Sujet : Re: Incompleteness of Cantor's enumeration of the rational numbers (extra-ordinary)
De : james.g.burns (at) *nospam* att.net (Jim Burns)
Groupes : sci.mathDate : 18. Jan 2025, 00:08:41
Autres entêtes
Organisation : A noiseless patient Spider
Message-ID : <717d95ac-9342-448a-822d-793bdd08abb9@att.net>
References : 1 2 3 4 5 6 7 8 9 10 11 12 13 14 15 16 17 18 19 20 21 22 23 24 25
User-Agent : Mozilla Thunderbird
On 1/17/2025 2:40 PM, WM wrote:
Am 17.01.2025 um 17:53 schrieb Jim Burns:
On 1/17/2025 4:08 AM, WM wrote:
On 16.01.2025 23:22, Jim Burns wrote:
Nowhere,
among what appears and
among what doesn't appear,
is there finite ω-1 and infinite (ω-1)+1
>
So it appears because ω and ω-1 are dark.
>
We never see ω and ω-1
We see descriptions of ω and ω-1
That is sufficient for knowledge of ω and ω-1
>
Dark numbers cannot be seen,
if you understand by that phrase
be put in a FISON.
Definitions can be seen.
Finite sequences of claims, each claim of which
is true.or.not.first.false
can be seen.
----
The finite extends
much further than you (WM) think it does.

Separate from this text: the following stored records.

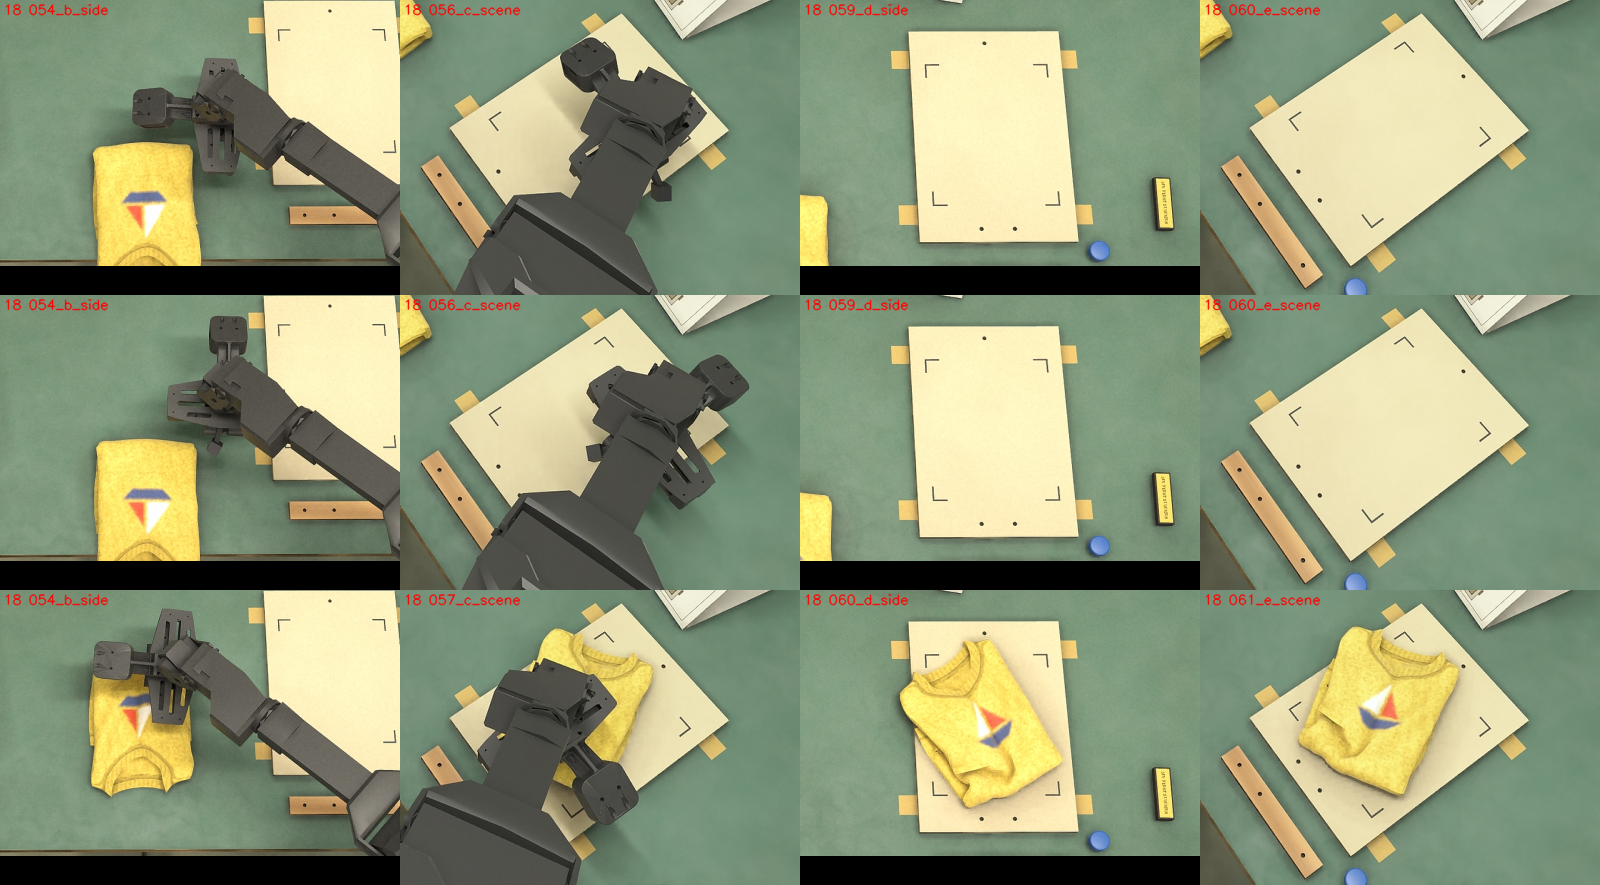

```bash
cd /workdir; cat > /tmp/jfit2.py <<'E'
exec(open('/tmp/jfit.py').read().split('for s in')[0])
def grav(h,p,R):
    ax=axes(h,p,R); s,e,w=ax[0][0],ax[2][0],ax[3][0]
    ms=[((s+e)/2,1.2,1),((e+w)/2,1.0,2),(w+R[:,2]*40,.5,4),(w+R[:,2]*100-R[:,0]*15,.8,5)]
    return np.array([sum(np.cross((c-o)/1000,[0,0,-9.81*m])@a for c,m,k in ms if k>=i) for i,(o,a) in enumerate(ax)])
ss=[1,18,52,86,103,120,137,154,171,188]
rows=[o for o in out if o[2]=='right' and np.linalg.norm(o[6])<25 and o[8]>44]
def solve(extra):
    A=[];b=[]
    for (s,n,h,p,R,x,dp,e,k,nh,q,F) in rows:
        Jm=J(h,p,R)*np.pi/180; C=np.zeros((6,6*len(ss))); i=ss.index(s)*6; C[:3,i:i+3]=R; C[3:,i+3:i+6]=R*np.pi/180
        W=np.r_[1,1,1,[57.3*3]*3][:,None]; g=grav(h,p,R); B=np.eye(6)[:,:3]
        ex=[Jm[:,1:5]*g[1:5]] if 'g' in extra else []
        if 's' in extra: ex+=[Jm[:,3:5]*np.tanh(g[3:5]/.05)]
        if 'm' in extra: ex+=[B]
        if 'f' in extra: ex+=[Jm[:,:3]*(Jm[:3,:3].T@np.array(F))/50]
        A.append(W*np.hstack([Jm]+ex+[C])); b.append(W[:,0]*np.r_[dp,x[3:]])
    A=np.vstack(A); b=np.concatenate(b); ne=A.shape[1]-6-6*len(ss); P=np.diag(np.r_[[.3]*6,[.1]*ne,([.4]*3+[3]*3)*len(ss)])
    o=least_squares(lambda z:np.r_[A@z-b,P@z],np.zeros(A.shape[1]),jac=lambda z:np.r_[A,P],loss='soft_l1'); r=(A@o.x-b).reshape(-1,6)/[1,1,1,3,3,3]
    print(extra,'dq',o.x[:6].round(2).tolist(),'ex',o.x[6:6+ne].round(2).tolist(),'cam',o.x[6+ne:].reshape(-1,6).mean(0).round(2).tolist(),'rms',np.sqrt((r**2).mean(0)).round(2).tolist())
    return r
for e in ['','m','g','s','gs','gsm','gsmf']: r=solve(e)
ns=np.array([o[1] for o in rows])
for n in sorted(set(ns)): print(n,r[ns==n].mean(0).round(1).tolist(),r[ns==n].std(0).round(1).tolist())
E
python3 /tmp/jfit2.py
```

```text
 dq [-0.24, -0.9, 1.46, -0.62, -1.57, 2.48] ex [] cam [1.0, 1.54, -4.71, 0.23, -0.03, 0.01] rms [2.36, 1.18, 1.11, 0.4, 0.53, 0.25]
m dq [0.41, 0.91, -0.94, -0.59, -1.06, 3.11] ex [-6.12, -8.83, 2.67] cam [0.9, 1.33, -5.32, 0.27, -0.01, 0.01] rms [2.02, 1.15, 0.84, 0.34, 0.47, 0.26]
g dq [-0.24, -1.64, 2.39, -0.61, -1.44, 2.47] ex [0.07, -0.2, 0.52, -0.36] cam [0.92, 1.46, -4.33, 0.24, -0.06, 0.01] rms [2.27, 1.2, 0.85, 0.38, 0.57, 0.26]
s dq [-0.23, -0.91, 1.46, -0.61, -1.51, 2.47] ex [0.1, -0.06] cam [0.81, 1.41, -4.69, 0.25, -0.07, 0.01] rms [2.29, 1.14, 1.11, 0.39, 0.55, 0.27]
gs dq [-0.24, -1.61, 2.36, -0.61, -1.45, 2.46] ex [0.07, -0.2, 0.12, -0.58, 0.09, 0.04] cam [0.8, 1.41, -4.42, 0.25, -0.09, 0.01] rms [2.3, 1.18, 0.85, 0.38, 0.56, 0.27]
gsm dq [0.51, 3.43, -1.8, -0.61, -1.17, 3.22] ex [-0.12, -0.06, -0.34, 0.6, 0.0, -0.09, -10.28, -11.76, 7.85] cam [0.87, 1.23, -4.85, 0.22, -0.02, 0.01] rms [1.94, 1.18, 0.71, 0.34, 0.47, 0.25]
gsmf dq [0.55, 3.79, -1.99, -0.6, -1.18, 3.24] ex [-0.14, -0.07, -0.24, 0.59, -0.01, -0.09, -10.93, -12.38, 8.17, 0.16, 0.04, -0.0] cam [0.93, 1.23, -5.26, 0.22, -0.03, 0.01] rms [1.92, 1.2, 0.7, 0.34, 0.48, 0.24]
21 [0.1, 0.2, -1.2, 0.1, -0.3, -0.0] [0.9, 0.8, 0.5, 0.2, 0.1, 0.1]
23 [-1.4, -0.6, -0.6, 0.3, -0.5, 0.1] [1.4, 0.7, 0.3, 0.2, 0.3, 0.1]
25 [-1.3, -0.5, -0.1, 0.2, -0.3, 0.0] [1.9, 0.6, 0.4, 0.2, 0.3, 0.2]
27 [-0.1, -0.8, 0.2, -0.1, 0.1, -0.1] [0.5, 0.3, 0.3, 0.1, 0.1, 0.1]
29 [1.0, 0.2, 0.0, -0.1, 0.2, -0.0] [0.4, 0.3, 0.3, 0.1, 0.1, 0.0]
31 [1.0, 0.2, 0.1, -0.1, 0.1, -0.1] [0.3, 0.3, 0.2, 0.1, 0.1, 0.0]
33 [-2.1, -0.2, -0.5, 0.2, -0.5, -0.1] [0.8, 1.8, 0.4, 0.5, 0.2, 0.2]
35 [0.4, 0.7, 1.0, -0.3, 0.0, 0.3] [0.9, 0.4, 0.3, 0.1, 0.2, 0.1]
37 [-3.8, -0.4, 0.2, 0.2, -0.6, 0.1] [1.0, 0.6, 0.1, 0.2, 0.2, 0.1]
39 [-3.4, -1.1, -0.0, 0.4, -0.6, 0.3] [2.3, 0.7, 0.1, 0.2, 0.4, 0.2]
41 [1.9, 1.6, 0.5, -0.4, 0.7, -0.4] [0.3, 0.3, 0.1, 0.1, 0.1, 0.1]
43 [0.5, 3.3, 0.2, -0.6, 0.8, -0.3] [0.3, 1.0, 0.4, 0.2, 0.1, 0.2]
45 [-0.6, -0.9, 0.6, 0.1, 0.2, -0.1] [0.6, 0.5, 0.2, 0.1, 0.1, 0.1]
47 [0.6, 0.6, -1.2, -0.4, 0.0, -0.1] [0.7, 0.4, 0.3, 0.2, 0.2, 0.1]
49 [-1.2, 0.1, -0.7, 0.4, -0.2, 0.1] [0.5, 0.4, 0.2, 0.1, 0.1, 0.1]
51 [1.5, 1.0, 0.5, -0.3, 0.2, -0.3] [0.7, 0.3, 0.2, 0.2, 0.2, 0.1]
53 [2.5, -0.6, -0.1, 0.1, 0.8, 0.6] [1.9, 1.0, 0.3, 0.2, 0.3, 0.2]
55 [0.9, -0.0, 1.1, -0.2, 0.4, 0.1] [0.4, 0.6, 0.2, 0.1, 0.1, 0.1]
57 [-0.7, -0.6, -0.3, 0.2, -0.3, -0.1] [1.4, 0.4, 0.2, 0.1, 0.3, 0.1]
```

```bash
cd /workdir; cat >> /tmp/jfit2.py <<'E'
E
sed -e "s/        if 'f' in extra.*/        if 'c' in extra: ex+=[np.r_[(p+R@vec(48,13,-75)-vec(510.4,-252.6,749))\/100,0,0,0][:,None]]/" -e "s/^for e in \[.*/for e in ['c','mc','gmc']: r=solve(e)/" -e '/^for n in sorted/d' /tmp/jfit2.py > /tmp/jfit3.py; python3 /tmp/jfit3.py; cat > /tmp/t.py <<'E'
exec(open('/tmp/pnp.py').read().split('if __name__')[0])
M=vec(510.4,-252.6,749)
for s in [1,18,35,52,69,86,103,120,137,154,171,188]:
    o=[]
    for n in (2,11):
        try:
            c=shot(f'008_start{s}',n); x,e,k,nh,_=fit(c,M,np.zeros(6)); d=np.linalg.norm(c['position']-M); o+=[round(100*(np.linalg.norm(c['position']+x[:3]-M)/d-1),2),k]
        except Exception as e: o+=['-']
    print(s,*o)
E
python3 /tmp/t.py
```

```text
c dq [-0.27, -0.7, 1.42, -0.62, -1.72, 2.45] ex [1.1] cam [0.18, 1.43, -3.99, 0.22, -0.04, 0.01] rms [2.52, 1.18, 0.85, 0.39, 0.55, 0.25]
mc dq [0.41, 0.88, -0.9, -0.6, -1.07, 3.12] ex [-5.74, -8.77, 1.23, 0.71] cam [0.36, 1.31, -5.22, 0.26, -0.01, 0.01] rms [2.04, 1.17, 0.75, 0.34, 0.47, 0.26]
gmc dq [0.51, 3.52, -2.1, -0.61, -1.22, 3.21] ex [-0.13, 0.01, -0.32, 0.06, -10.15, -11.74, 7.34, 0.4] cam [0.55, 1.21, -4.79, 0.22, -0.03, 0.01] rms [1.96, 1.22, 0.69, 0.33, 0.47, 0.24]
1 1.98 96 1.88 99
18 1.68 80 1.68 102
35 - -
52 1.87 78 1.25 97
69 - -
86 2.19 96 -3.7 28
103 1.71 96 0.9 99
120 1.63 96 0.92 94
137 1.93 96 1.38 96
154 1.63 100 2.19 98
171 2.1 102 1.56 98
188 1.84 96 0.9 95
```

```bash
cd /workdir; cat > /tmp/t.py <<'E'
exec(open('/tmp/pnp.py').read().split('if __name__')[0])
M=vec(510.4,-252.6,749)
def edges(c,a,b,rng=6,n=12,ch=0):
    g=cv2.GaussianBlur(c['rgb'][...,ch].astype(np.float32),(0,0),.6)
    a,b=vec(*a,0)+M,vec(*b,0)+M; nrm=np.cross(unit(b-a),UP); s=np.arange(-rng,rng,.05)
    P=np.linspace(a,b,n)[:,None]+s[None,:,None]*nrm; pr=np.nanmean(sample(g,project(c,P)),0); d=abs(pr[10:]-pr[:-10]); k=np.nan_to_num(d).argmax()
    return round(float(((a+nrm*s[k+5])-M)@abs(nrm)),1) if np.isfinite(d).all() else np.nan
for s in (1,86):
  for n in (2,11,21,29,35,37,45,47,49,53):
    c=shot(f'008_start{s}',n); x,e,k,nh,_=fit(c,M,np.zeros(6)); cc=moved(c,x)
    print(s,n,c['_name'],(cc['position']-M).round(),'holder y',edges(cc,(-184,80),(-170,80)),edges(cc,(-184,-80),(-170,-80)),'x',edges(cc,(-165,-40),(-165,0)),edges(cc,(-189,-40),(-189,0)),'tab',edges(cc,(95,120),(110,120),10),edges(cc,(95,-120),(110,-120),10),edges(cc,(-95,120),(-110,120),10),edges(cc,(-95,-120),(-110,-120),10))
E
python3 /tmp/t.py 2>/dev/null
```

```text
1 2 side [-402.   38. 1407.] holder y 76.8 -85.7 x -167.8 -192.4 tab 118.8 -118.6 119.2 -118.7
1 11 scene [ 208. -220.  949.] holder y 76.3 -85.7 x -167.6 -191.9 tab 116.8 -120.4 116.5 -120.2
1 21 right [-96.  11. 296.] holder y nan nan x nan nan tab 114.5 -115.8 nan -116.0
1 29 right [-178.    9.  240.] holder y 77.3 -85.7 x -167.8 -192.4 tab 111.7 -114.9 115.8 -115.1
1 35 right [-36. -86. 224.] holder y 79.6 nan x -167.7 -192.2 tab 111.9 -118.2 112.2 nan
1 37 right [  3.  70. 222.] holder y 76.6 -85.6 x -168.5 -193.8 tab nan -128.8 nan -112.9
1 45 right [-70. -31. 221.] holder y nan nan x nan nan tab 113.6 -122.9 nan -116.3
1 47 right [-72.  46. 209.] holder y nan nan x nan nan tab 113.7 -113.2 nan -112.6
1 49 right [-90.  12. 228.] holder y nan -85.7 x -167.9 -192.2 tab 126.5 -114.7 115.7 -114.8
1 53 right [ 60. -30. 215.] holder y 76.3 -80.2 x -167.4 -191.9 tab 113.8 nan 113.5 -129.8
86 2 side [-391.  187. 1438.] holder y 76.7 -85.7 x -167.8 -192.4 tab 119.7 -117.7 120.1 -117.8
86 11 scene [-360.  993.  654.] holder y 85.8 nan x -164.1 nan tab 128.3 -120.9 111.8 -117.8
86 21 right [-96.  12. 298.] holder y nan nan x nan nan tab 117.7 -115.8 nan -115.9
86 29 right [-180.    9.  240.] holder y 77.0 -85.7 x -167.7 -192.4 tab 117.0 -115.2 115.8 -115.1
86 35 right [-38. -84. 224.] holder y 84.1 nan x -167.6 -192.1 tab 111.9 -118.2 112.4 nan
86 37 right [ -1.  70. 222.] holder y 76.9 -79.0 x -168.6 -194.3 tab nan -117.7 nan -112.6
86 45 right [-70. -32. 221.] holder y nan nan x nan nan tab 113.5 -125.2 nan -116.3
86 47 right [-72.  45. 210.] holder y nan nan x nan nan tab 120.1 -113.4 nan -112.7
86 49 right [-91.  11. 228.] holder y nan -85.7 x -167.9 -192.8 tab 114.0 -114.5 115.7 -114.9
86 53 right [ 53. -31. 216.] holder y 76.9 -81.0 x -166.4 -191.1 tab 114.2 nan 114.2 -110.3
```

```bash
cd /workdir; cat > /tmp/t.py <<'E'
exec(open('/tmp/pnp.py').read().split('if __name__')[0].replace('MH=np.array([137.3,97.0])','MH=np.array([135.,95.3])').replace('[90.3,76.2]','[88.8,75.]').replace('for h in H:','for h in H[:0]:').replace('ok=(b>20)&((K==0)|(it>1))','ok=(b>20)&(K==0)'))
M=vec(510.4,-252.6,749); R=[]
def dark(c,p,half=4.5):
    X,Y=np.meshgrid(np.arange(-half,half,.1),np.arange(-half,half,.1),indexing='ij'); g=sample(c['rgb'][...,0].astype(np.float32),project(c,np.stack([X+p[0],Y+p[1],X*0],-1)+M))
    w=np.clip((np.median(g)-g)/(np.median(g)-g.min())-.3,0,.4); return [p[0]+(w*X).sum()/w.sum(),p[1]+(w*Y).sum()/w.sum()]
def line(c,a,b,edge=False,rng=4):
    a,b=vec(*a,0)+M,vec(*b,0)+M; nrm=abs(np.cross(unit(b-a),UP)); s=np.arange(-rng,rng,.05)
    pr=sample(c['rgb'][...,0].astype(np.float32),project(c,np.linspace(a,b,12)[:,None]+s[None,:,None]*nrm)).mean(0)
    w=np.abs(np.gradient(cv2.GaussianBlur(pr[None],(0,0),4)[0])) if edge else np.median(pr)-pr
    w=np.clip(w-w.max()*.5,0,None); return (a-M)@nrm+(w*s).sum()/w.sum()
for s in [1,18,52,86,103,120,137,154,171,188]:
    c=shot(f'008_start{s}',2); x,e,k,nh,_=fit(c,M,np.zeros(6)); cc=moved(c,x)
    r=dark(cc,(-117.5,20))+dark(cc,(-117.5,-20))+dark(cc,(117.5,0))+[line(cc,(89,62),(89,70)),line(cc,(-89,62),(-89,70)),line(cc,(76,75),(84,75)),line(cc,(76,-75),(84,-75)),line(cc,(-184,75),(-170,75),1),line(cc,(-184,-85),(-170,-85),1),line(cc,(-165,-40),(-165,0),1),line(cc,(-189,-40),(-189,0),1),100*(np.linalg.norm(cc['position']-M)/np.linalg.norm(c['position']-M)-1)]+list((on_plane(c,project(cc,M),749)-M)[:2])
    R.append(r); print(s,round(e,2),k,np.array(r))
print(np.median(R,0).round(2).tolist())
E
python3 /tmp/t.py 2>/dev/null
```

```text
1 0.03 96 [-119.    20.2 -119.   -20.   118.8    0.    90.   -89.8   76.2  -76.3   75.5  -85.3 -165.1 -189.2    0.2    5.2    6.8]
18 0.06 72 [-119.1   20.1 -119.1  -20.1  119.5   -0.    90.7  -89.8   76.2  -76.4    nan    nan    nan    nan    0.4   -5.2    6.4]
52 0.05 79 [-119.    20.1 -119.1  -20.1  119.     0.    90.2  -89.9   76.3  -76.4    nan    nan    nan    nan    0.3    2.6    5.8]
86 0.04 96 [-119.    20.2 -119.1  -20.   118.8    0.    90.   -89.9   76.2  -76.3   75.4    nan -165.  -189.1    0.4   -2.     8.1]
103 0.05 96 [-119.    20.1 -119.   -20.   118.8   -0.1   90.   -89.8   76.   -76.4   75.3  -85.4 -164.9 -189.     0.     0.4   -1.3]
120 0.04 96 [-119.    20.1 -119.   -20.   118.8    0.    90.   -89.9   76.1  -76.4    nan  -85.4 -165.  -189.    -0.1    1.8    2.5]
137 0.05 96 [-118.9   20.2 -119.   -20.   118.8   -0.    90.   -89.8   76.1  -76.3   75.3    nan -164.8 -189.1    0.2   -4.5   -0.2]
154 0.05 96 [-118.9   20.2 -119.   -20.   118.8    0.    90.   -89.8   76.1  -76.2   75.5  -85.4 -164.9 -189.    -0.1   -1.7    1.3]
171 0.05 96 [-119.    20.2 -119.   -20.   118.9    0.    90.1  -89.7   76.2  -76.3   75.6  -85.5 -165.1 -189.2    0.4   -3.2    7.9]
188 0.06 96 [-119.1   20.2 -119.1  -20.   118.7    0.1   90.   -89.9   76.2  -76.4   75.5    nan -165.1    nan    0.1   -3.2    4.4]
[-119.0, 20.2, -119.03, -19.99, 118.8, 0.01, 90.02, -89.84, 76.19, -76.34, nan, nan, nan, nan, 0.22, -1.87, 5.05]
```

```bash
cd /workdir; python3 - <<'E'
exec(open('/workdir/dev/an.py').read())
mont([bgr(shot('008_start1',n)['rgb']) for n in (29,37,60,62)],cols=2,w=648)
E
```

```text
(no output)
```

Infinitely further than you think it does.
A non.0 ordinal k for which
it and each of its non.0 priors j < k
have immediate predecessors k-1 and j-1
is
a finite ordinal.
No finite ordinal has
an infinite immediate successor.
It becomes clear why,
if we go to the definition.
If k is finite, then
each in (0,k] has an immediate predecessor.
If k+1 is finite, then
each in (0,k+1] has an immediate predecessor.
(0,k+1] = (0,k]∪{k+1}
k+1 has an immediate predecessor k
and
everything else in (0,k+1] (that is, in (0,k])
has an immediate predecessor
if k is finite.
You (WM) introduce
negative cardinality (darkᵂᴹ numbers)
in an attempt to fit these claims together.
>
No, I don't.
I'm willing to believe that
you didn't intend to introduce negative cardinality.
Nonetheless, you did.
A potentiallyᵂᴹ infinite set is larger.than.any.finite.
An actuallyᵂᴹ infinite set A isn't potentially infinite.
It isn't larger.than.any.finite.
There is a larger finite set F.
Actuallyᵂᴹ infinite A has
a potentiallyᵂᴹ infinite subset P
larger.than.any.finite, larger than F, specifically.